È stata una sfida inedita quella tra il 17enne di Massa Carrara, vincitore lo scorso anno degli Australian Open junior, e il 22enne di Mosca che ha iniziato il 2020 conquistando i titoli a Doha ed Adelaide. Tre break hanno caratterizzato l’inizio del primo set: due per Rublev ed uno per Musetti con il Next Gen azzurro che nel quarto gioco ha mancato due opportunità di fila per mettere a segno il secondo conto-break. E sostanzialmente è stato proprio questo game a decidere il primo parziale visto che entrambi hanno tenuto in scioltezza i rispettivi turni di servizio e soprattutto che il 17enne carrarese ha tenuto piuttosto bene il ritmo del suo più quotato avversario che ha comunque finito per archiviare il set per 6-4.

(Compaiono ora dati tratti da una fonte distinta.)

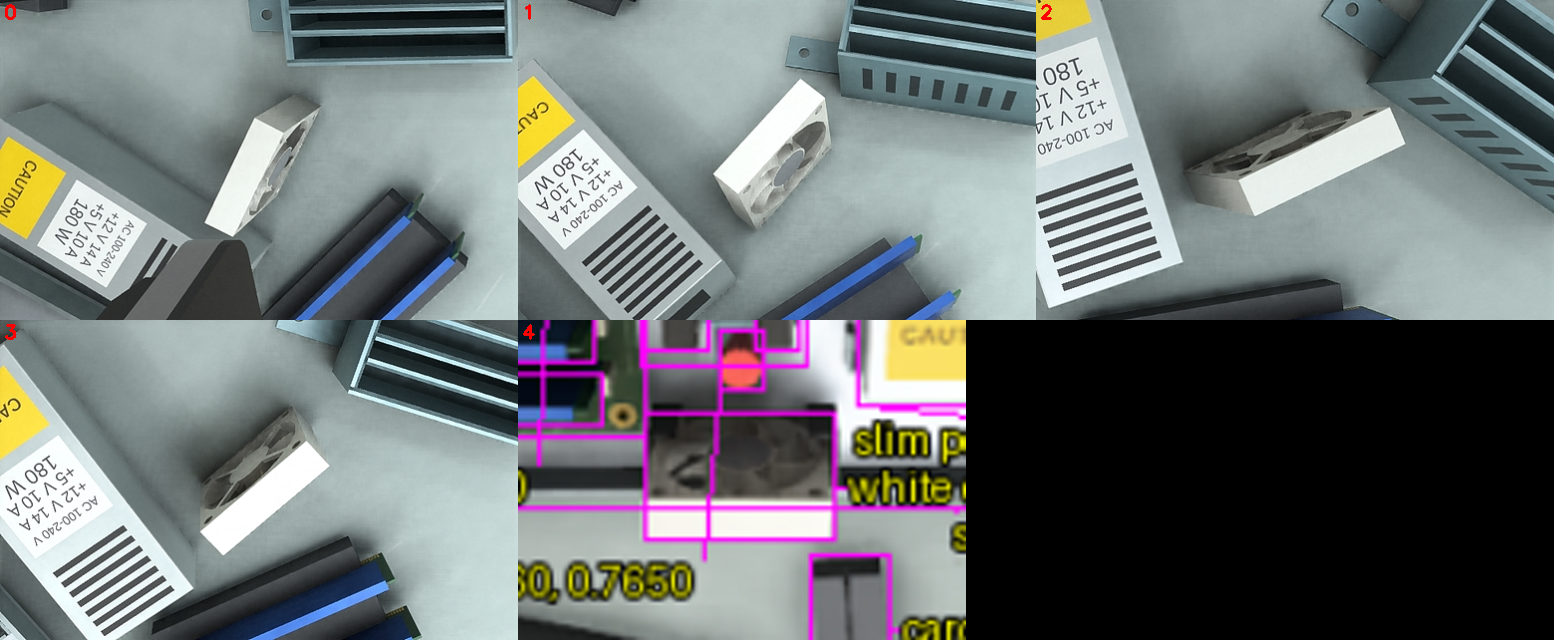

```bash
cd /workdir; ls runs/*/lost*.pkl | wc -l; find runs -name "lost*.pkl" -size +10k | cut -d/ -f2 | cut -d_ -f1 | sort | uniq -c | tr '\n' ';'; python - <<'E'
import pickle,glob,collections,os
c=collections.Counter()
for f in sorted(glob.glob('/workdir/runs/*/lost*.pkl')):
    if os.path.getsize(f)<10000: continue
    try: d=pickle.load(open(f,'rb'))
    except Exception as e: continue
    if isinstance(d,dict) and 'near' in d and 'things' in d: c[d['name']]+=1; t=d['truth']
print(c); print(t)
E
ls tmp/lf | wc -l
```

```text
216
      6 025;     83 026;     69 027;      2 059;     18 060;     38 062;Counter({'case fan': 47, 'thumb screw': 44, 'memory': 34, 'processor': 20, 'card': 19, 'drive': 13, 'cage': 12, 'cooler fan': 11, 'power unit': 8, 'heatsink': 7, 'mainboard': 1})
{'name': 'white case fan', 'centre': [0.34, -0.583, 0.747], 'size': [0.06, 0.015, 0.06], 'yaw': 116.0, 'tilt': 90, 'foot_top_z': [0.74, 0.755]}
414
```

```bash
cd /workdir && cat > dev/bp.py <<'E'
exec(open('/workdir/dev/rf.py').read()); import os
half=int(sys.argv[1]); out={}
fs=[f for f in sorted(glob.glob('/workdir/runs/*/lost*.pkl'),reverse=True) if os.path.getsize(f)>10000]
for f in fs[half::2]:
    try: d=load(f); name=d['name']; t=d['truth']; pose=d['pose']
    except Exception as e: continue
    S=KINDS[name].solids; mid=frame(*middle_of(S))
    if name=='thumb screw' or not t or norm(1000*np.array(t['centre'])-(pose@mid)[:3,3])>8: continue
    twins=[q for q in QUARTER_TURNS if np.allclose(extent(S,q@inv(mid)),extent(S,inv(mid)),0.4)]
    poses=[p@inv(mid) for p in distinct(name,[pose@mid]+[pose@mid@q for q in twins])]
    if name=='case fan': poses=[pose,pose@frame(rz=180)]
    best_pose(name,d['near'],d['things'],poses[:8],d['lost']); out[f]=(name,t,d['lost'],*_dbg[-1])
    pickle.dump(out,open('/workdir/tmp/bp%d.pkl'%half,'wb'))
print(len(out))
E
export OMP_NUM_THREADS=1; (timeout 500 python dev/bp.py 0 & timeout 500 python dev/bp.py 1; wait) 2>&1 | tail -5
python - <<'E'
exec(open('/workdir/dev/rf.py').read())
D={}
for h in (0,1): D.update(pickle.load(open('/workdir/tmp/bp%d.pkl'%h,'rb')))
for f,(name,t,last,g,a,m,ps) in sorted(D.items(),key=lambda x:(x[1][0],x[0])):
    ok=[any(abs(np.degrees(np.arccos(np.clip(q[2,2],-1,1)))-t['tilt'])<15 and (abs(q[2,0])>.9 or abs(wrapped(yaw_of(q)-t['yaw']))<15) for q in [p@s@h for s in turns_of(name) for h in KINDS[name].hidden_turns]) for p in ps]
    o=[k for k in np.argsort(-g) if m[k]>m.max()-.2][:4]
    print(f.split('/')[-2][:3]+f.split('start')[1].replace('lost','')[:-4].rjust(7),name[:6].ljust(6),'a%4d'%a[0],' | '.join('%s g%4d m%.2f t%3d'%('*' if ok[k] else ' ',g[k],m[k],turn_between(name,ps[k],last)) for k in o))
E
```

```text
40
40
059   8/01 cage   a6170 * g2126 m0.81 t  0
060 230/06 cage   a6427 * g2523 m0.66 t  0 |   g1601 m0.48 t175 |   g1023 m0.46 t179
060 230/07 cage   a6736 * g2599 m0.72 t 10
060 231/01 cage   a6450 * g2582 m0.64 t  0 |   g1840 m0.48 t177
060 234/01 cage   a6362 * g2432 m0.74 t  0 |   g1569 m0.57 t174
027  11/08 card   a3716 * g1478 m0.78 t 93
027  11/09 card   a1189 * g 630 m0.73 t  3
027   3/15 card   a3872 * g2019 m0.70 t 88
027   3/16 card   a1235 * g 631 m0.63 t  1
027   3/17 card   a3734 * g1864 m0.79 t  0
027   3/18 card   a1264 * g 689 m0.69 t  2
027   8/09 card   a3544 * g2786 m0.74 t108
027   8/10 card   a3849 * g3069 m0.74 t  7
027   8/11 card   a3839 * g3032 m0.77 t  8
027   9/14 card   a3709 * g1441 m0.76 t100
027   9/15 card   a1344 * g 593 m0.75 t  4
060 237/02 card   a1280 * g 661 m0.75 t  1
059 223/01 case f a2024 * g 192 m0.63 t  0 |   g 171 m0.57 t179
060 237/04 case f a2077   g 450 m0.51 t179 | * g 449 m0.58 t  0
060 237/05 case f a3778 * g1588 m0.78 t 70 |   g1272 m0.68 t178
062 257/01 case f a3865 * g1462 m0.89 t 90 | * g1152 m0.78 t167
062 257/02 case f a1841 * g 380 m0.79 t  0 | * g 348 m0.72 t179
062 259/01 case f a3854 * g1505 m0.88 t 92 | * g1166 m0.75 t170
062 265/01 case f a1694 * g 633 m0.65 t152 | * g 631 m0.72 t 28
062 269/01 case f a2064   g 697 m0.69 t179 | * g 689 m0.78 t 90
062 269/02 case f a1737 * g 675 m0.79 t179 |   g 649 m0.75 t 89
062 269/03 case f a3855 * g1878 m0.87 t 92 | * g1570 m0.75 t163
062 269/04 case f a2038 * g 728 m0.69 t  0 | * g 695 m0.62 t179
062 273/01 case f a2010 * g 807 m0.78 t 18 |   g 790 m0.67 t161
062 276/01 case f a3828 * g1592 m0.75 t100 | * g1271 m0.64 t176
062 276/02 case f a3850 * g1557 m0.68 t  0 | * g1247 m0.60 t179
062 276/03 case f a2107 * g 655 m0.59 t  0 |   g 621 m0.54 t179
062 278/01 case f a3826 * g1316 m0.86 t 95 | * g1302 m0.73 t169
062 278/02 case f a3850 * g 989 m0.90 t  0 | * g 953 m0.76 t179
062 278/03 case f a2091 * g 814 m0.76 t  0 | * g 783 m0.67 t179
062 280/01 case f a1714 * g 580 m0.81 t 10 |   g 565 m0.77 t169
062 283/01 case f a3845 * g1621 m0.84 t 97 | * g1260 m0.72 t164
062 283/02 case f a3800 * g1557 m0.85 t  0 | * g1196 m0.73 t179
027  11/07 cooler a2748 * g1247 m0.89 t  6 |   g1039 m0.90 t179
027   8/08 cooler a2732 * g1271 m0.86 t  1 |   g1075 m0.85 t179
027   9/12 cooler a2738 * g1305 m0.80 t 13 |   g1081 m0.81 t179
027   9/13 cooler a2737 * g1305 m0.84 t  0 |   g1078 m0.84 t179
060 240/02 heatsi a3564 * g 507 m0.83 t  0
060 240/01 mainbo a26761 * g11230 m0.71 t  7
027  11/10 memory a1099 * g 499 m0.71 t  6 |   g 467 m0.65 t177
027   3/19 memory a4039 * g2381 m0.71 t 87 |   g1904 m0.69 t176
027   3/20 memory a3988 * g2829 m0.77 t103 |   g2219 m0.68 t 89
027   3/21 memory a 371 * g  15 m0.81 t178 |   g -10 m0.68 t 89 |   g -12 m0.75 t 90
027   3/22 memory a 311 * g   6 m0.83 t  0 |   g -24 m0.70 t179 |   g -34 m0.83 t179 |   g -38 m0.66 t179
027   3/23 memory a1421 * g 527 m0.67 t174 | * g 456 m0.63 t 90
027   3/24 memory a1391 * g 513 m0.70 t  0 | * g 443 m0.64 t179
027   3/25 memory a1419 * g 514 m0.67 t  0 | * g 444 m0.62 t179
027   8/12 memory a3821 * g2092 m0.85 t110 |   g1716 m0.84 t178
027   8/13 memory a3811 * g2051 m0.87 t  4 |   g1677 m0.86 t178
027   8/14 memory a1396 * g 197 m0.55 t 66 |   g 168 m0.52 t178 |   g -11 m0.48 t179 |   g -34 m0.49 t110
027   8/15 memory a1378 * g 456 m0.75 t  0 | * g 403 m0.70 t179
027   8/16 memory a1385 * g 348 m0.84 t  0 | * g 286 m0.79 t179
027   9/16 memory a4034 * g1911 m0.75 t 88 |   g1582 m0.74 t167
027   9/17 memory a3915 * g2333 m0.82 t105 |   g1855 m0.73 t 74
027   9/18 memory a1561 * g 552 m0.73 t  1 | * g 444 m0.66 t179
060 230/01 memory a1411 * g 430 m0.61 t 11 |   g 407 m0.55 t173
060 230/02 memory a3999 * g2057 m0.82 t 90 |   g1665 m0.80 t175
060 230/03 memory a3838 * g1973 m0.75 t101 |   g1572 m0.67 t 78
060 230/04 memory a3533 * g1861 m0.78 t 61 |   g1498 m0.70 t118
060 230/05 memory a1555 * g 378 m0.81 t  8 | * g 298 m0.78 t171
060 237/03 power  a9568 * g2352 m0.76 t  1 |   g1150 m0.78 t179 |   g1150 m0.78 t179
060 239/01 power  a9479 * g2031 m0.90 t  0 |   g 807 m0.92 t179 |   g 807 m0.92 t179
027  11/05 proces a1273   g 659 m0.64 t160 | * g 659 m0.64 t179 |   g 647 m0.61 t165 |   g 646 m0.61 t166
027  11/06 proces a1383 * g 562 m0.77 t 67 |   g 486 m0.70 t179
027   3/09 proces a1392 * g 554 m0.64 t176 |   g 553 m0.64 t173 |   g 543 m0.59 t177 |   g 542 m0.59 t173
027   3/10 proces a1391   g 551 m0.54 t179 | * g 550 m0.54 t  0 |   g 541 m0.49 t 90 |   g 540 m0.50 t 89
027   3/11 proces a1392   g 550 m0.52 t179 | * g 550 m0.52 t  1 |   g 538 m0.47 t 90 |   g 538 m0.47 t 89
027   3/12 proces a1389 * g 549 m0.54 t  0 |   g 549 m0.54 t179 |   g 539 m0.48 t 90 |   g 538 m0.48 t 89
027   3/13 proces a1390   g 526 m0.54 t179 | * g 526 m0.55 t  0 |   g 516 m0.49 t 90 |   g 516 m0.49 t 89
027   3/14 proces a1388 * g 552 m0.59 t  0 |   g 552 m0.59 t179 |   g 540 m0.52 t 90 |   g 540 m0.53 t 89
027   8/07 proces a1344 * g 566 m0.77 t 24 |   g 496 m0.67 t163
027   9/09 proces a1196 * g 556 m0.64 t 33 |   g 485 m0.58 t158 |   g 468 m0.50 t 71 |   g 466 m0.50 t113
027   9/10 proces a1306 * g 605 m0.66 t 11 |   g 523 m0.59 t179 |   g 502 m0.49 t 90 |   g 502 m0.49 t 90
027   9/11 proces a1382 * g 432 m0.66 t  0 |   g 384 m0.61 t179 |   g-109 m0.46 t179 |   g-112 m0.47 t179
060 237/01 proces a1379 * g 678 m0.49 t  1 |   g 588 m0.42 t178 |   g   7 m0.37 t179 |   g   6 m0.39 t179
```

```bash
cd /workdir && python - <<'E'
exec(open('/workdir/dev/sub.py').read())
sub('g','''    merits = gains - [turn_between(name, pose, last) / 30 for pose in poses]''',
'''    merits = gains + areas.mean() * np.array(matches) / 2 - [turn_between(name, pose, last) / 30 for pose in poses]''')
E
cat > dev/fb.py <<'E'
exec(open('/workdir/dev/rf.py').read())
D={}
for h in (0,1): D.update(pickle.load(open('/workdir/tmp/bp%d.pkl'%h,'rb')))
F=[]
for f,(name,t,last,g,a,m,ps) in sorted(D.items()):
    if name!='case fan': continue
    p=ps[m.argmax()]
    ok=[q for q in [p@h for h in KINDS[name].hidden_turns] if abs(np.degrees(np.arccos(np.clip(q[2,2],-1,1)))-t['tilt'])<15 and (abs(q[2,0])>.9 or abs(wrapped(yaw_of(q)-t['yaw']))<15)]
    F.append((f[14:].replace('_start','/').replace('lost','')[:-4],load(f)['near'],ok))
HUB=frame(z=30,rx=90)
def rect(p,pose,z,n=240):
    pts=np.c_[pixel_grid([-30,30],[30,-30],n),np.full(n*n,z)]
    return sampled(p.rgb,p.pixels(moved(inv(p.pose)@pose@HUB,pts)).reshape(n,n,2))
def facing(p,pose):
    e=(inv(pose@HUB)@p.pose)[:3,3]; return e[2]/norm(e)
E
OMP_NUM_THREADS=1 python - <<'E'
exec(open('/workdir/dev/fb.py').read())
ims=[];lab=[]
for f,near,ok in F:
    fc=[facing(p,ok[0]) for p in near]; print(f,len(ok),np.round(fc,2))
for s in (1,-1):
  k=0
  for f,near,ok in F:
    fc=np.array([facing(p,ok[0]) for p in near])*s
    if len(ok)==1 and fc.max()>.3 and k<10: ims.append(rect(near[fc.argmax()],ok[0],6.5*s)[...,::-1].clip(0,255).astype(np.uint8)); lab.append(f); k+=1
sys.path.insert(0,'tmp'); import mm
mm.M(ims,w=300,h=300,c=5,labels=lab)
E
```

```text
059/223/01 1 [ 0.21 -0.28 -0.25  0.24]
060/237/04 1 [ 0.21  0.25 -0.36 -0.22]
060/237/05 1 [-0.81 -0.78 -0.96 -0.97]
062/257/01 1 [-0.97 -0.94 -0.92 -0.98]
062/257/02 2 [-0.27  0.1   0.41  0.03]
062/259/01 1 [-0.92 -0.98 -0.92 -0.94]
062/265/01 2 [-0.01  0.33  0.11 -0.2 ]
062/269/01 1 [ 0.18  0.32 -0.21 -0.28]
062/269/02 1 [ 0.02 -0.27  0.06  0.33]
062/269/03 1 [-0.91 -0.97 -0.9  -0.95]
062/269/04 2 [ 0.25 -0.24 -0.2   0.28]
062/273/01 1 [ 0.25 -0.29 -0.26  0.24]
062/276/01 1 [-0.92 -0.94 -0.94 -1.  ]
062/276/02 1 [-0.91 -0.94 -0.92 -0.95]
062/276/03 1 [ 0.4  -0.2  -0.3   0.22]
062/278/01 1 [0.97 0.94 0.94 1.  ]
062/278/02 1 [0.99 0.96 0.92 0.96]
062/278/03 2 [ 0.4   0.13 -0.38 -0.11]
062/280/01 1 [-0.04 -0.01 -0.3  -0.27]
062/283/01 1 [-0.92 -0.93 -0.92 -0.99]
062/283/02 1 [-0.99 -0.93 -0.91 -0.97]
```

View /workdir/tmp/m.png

Musetti ha accusato un piccolo calo di intensità in avvio di seconda frazione: ha annullato la prima palla break ma non la seconda. Rublev da parte sua ha aumentato il ritmo degli scambi ed è salito 2-0. Nel terzo game Lorenzo è stato bravissimo ad evitare il doppio break infilando cinque punti consecutivi dallo 0-40, in quello successivo ha riagganciato il suo avversario (2-2) e nel quinto gioco, dopo ave recuperato da 15-40 annullando due palle-break, è passato a condurre 3-2 inanellando il terzo game di fila. Anche nel settimo gioco l’azzurro ha salvato una palla-break ma nel nono l’impresa non gli è riuscita ed il 22enne moscovita gli ha strappato la battuta guadagnandosi la chance di servire per il match. E non se l’è lasciata sfuggire siglando il 6-4 con un ace.

Resta comunque l’ottimo torneo del tennista toscano, seguito da coach Simone Tartarini, che nelle qualificazioni ha battuto il suo primo top 100, l’australiano Alexei Popyrin, ed il russo Evgeny Donskoy (n.114 Atp), uno che su questi campi tre anni fa negli ottavi si era permesso il lusso di eliminare Roger Federer. Grazie a questo risultato lunedì prossimo Musetti firmerà un nuovo best ranking, entrando per la prima volta in carriera nei primi 300 (dovrebbe assestarsi intorno al numero 285).